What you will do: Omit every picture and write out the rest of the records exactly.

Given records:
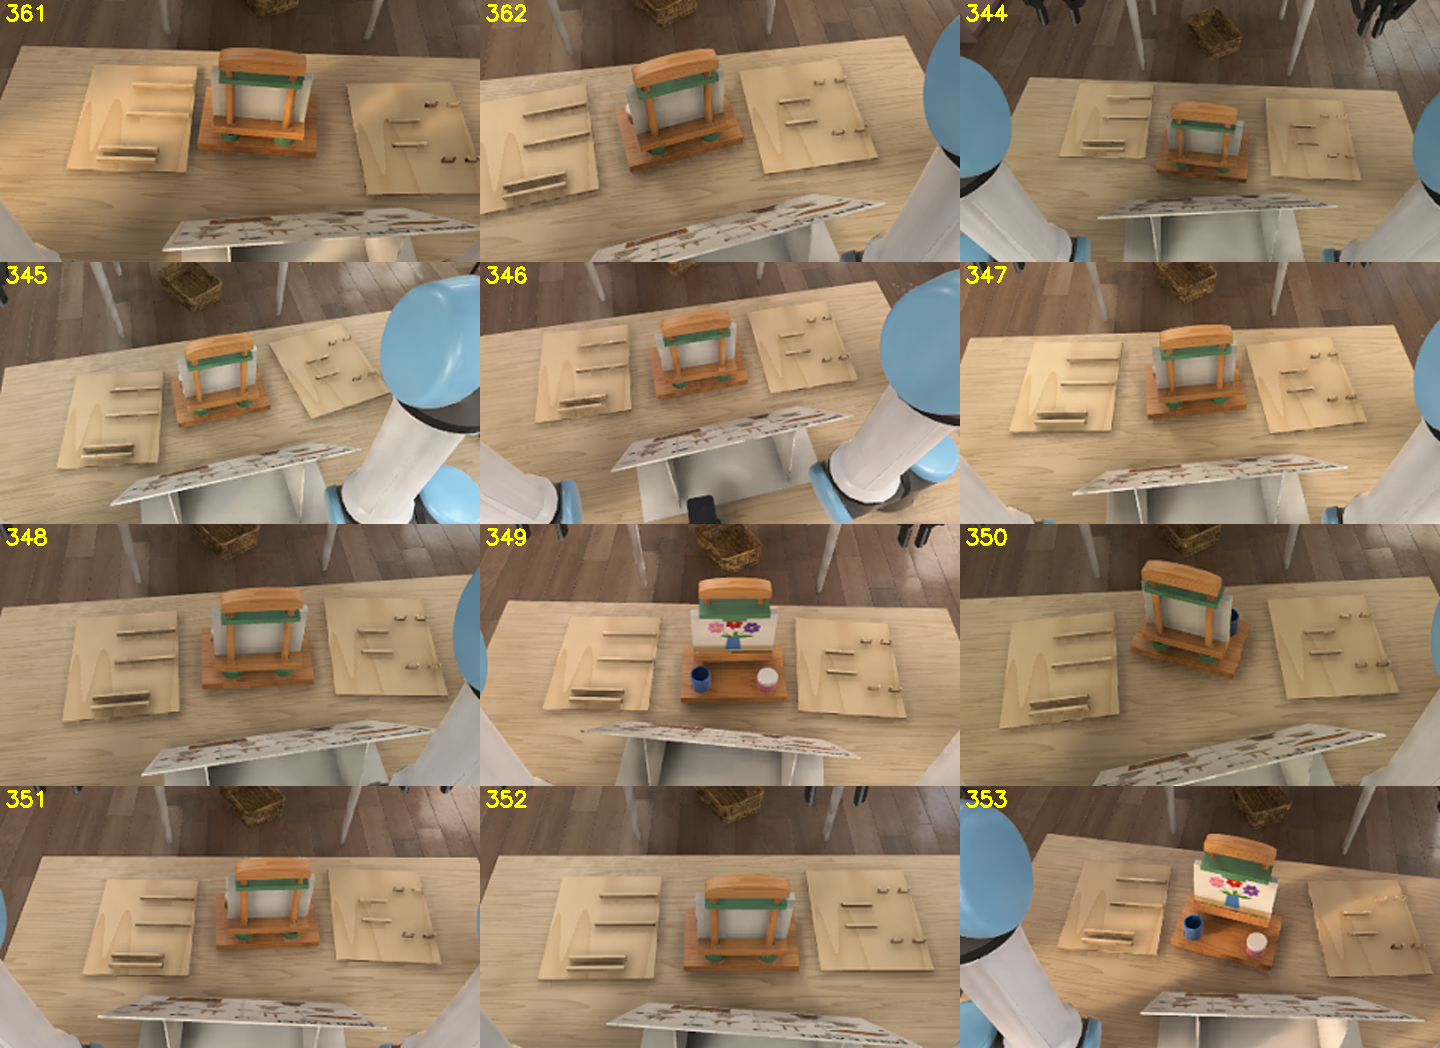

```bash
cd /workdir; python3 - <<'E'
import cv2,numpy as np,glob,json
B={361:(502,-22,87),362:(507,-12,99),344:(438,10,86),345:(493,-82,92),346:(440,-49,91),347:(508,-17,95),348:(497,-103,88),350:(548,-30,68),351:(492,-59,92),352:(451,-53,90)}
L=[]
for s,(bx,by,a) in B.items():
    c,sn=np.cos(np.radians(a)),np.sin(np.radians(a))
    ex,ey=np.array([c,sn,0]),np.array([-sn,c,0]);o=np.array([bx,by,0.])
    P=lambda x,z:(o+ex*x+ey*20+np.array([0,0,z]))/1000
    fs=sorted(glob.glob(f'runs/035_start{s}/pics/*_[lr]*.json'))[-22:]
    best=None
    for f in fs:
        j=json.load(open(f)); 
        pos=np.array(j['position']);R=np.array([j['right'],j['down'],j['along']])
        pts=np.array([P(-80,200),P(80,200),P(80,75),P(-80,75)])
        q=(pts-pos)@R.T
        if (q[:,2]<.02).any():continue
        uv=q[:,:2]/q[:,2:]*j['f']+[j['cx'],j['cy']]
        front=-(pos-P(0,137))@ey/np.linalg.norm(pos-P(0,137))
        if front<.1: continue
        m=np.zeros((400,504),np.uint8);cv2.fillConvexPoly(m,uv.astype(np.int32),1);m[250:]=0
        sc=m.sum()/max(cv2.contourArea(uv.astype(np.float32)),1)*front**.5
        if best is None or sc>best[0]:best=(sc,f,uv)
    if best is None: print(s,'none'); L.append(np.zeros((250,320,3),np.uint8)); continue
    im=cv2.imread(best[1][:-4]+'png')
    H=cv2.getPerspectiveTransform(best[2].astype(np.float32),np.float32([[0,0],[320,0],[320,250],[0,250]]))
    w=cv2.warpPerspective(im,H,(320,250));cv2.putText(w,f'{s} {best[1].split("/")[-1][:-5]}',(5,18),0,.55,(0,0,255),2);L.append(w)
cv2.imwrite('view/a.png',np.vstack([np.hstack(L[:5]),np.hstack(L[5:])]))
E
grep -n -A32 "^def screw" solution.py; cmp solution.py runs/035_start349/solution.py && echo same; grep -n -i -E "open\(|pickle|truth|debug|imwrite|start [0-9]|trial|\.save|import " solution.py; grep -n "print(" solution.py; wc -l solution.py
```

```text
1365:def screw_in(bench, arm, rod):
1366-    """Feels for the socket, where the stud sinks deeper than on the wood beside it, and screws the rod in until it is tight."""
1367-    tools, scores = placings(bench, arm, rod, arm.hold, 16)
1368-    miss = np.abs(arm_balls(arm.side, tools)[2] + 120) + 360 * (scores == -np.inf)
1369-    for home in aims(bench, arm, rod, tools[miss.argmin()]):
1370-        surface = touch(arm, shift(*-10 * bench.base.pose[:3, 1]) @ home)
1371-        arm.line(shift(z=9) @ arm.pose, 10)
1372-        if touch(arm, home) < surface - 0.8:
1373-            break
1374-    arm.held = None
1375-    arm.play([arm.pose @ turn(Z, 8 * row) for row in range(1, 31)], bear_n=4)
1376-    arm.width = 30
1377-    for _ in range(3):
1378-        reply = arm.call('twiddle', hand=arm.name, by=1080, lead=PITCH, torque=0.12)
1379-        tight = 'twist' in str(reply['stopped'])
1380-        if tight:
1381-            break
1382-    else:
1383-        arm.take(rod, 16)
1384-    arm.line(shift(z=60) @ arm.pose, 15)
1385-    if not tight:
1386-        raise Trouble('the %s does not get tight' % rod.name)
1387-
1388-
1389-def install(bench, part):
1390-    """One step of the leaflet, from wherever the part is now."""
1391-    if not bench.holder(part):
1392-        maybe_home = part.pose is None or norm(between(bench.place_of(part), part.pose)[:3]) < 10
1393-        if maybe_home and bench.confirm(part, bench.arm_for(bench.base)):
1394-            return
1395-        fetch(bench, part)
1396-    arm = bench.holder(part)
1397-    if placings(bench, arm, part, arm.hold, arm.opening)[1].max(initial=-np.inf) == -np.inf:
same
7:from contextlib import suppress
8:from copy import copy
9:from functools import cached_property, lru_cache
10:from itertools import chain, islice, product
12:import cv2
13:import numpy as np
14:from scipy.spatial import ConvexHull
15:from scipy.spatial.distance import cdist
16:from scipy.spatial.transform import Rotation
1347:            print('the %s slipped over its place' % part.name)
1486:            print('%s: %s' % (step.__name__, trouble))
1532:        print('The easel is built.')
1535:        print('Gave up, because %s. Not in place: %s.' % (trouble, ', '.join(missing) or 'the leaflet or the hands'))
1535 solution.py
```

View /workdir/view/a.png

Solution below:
```bash
cd /workdir; python3 - <<'E'
import cv2,numpy as np,glob,json
B={361:(502,-22,87),362:(507,-12,99),344:(438,10,86),345:(493,-82,92),346:(440,-49,91),347:(508,-17,95),348:(497,-103,88),350:(548,-30,68),351:(492,-59,92),352:(451,-53,90)}
L=[]
for s,(bx,by,a) in B.items():
    c,sn=np.cos(np.radians(a)),np.sin(np.radians(a))
    ex,ey=np.array([c,sn,0]),np.array([-sn,c,0]);o=np.array([bx,by,0.])
    P=lambda x,z:(o+ex*x+ey*20+np.array([0,0,z]))/1000
    fs=sorted(glob.glob(f'runs/035_start{s}/pics/*_[lr]*.json'))[-22:]
    best=None
    for f in fs:
        j=json.load(open(f)); 
        pos=np.array(j['position']);R=np.array([j['right'],j['down'],j['along']])
        pts=np.array([P(-80,200),P(80,200),P(80,75),P(-80,75)])
        q=(pts-pos)@R.T
        if (q[:,2]<.02).any():continue
        uv=q[:,:2]/q[:,2:]*j['f']+[j['cx'],j['cy']]
        front=-(pos-P(0,137))@ey/np.linalg.norm(pos-P(0,137))
        if front<.1: continue
        m=np.zeros((400,504),np.uint8);cv2.fillConvexPoly(m,uv.astype(np.int32),1);m[250:]=0
        sc=m.sum()/max(cv2.contourArea(uv.astype(np.float32)),1)*front**.5
        if best is None or sc>best[0]:best=(sc,f,uv)
    if best is None: print(s,'none'); L.append(np.zeros((250,320,3),np.uint8)); continue
    im=cv2.imread(best[1][:-4]+'png')
    H=cv2.getPerspectiveTransform(best[2].astype(np.float32),np.float32([[0,0],[320,0],[320,250],[0,250]]))
    w=cv2.warpPerspective(im,H,(320,250));cv2.putText(w,f'{s} {best[1].split("/")[-1][:-5]}',(5,18),0,.55,(0,0,255),2);L.append(w)
cv2.imwrite('view/a.png',np.vstack([np.hstack(L[:5]),np.hstack(L[5:])]))
E
grep -n -A32 "^def screw" solution.py; cmp solution.py runs/035_start349/solution.py && echo same; grep -n -i -E "open\(|pickle|truth|debug|imwrite|start [0-9]|trial|\.save|import " solution.py; grep -n "print(" solution.py; wc -l solution.py
```

```text
1365:def screw_in(bench, arm, rod):
1366-    """Feels for the socket, where the stud sinks deeper than on the wood beside it, and screws the rod in until it is tight."""
1367-    tools, scores = placings(bench, arm, rod, arm.hold, 16)
1368-    miss = np.abs(arm_balls(arm.side, tools)[2] + 120) + 360 * (scores == -np.inf)
1369-    for home in aims(bench, arm, rod, tools[miss.argmin()]):
1370-        surface = touch(arm, shift(*-10 * bench.base.pose[:3, 1]) @ home)
1371-        arm.line(shift(z=9) @ arm.pose, 10)
1372-        if touch(arm, home) < surface - 0.8:
1373-            break
1374-    arm.held = None
1375-    arm.play([arm.pose @ turn(Z, 8 * row) for row in range(1, 31)], bear_n=4)
1376-    arm.width = 30
1377-    for _ in range(3):
1378-        reply = arm.call('twiddle', hand=arm.name, by=1080, lead=PITCH, torque=0.12)
1379-        tight = 'twist' in str(reply['stopped'])
1380-        if tight:
1381-            break
1382-    else:
1383-        arm.take(rod, 16)
1384-    arm.line(shift(z=60) @ arm.pose, 15)
1385-    if not tight:
1386-        raise Trouble('the %s does not get tight' % rod.name)
1387-
1388-
1389-def install(bench, part):
1390-    """One step of the leaflet, from wherever the part is now."""
1391-    if not bench.holder(part):
1392-        maybe_home = part.pose is None or norm(between(bench.place_of(part), part.pose)[:3]) < 10
1393-        if maybe_home and bench.confirm(part, bench.arm_for(bench.base)):
1394-            return
1395-        fetch(bench, part)
1396-    arm = bench.holder(part)
1397-    if placings(bench, arm, part, arm.hold, arm.opening)[1].max(initial=-np.inf) == -np.inf:
same
7:from contextlib import suppress
8:from copy import copy
9:from functools import cached_property, lru_cache
10:from itertools import chain, islice, product
12:import cv2
13:import numpy as np
14:from scipy.spatial import ConvexHull
15:from scipy.spatial.distance import cdist
16:from scipy.spatial.transform import Rotation
1347:            print('the %s slipped over its place' % part.name)
1486:            print('%s: %s' % (step.__name__, trouble))
1532:        print('The easel is built.')
1535:        print('Gave up, because %s. Not in place: %s.' % (trouble, ', '.join(missing) or 'the leaflet or the hands'))
1535 solution.py
```

View /workdir/view/a.png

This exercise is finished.